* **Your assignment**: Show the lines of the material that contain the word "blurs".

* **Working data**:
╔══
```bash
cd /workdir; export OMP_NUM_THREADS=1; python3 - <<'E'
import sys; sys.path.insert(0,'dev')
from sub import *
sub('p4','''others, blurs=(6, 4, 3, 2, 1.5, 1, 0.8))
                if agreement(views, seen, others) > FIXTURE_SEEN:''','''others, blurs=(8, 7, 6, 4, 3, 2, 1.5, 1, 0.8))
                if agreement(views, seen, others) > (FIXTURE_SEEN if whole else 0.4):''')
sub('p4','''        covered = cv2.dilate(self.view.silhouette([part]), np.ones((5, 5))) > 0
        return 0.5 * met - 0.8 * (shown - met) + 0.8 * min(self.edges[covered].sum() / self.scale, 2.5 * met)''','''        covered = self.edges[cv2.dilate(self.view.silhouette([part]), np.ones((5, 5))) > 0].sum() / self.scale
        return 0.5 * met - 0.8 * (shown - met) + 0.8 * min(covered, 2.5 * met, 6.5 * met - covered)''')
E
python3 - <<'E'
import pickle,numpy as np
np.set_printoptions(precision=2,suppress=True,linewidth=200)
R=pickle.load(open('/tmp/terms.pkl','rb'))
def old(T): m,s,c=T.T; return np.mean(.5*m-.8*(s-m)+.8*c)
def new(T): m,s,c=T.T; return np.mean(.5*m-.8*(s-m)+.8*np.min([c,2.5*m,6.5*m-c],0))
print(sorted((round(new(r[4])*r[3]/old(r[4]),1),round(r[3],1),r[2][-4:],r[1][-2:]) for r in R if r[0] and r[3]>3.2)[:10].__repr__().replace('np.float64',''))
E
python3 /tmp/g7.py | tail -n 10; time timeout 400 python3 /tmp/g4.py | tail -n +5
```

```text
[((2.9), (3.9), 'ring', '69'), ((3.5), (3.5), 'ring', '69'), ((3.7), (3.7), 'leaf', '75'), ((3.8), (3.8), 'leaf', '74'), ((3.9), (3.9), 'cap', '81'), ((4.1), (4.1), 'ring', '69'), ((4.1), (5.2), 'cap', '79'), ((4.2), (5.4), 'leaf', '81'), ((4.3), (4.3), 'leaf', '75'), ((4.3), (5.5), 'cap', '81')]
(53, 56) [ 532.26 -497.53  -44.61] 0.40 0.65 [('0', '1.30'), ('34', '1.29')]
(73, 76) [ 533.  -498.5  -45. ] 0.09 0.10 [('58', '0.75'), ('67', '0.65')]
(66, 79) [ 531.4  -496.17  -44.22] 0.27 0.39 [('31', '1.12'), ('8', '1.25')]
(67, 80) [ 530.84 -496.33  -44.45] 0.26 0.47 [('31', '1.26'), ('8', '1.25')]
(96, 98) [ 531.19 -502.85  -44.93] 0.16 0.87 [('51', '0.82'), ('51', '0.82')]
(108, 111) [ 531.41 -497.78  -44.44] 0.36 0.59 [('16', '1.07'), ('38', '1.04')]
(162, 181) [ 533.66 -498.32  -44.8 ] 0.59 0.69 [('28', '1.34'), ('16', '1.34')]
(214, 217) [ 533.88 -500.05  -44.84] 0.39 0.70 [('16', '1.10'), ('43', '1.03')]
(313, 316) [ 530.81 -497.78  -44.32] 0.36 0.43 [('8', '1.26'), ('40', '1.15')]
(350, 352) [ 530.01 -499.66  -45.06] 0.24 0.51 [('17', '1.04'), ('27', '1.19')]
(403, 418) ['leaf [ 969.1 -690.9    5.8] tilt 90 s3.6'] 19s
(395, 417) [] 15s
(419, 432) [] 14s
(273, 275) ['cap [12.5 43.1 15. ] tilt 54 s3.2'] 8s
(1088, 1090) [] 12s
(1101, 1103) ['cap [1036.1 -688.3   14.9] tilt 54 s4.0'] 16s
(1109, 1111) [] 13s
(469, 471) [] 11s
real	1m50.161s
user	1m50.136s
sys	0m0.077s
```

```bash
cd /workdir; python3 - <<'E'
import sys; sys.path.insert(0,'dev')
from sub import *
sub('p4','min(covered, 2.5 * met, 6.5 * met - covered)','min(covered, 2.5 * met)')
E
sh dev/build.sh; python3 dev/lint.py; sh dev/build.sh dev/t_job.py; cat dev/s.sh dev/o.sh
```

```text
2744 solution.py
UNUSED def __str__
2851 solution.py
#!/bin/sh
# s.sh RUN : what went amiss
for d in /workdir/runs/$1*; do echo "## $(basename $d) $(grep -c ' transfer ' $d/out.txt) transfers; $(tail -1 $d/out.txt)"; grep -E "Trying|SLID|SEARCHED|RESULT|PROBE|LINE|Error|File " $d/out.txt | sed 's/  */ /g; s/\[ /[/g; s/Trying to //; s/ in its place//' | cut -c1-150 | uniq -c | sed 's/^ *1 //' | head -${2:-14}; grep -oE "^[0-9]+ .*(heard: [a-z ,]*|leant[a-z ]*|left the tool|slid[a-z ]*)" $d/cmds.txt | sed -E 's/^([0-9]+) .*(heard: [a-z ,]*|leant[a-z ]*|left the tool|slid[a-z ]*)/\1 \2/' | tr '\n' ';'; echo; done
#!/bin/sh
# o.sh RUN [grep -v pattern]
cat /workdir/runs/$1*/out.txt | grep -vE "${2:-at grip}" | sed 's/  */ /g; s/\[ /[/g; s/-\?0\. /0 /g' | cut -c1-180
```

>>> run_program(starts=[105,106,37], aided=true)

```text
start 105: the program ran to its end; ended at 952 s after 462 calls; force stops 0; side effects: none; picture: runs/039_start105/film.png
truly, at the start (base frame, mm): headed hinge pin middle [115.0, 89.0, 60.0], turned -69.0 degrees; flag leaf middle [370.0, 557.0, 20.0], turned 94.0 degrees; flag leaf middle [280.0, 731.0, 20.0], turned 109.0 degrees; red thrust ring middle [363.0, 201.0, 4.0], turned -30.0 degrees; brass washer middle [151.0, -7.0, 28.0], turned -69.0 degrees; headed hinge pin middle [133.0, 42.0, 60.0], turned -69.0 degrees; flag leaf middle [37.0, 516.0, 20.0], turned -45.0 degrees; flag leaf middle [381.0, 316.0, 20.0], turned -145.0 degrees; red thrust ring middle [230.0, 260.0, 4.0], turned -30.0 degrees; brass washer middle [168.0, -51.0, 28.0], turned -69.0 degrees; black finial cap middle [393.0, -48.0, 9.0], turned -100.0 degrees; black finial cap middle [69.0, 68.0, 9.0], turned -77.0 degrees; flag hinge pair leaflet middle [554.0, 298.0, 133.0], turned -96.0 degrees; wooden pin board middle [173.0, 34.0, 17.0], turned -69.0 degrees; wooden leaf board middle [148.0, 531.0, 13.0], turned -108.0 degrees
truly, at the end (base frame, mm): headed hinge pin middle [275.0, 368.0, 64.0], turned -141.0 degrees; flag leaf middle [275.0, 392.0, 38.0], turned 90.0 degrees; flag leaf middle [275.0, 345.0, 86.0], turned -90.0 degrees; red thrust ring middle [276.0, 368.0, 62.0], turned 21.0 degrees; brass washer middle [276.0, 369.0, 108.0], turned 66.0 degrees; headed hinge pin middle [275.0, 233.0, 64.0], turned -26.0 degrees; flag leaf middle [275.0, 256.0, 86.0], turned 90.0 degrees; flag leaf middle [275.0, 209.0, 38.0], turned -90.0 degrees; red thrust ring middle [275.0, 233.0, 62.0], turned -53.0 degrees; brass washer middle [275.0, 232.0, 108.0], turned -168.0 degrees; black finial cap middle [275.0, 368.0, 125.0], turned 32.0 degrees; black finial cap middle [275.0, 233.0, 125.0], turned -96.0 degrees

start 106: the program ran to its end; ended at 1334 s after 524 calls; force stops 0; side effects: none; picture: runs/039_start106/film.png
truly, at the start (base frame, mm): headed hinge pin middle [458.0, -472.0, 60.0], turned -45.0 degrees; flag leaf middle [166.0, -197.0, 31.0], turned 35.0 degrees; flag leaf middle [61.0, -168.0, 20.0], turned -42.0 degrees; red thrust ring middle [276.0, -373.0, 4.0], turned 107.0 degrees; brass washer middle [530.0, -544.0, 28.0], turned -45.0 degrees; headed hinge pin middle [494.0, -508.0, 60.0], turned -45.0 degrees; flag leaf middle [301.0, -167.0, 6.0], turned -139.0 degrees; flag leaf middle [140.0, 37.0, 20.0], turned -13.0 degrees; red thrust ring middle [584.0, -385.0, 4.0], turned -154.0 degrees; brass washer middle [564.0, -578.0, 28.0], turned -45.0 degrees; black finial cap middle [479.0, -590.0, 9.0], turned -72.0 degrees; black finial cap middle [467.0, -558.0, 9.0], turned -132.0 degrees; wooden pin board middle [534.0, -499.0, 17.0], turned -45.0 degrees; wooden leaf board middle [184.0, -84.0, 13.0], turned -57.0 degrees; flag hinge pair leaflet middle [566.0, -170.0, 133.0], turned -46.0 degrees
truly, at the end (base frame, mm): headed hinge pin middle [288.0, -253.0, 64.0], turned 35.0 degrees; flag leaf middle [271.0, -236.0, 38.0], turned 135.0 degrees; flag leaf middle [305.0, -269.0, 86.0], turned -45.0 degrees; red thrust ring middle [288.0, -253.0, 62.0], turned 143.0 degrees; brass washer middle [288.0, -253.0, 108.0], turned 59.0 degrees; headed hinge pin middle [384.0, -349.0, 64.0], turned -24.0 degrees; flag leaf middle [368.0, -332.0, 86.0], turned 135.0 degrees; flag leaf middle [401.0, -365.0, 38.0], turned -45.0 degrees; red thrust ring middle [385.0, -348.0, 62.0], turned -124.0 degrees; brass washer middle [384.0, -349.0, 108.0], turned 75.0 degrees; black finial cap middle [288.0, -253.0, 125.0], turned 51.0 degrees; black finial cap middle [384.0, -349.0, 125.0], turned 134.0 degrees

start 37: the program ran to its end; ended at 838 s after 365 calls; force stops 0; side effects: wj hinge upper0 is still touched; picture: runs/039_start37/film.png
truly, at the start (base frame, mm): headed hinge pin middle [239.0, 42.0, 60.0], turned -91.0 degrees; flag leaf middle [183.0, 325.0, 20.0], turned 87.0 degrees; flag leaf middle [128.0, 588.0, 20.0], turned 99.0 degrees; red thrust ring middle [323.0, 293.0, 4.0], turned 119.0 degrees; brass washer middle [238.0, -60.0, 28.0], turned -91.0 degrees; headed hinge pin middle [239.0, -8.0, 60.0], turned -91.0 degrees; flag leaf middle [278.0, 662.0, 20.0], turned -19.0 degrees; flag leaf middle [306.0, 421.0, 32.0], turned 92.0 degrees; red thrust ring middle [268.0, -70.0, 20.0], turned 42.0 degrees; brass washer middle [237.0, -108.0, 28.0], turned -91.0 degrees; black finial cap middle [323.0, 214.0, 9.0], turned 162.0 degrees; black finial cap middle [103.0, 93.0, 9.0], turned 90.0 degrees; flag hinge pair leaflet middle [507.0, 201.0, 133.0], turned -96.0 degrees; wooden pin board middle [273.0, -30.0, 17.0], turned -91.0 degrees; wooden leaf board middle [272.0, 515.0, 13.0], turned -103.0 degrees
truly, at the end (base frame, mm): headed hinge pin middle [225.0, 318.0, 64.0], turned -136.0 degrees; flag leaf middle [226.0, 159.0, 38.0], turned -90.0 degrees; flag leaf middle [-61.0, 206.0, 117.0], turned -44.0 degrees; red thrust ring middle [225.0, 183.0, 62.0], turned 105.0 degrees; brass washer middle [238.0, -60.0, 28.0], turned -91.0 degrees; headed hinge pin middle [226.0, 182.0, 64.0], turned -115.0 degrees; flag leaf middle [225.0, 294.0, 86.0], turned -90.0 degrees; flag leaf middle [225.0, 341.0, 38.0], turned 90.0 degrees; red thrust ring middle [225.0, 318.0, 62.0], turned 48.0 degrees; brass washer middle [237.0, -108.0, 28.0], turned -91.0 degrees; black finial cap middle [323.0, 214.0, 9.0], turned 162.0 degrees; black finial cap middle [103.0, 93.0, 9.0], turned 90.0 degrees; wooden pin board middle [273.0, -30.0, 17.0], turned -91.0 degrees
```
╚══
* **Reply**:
sub('p4','''others, blurs=(6, 4, 3, 2, 1.5, 1, 0.8))
                if agreement(views, seen, others) > FIXTURE_SEEN:''','''others, blurs=(8, 7, 6, 4, 3, 2, 1.5, 1, 0.8))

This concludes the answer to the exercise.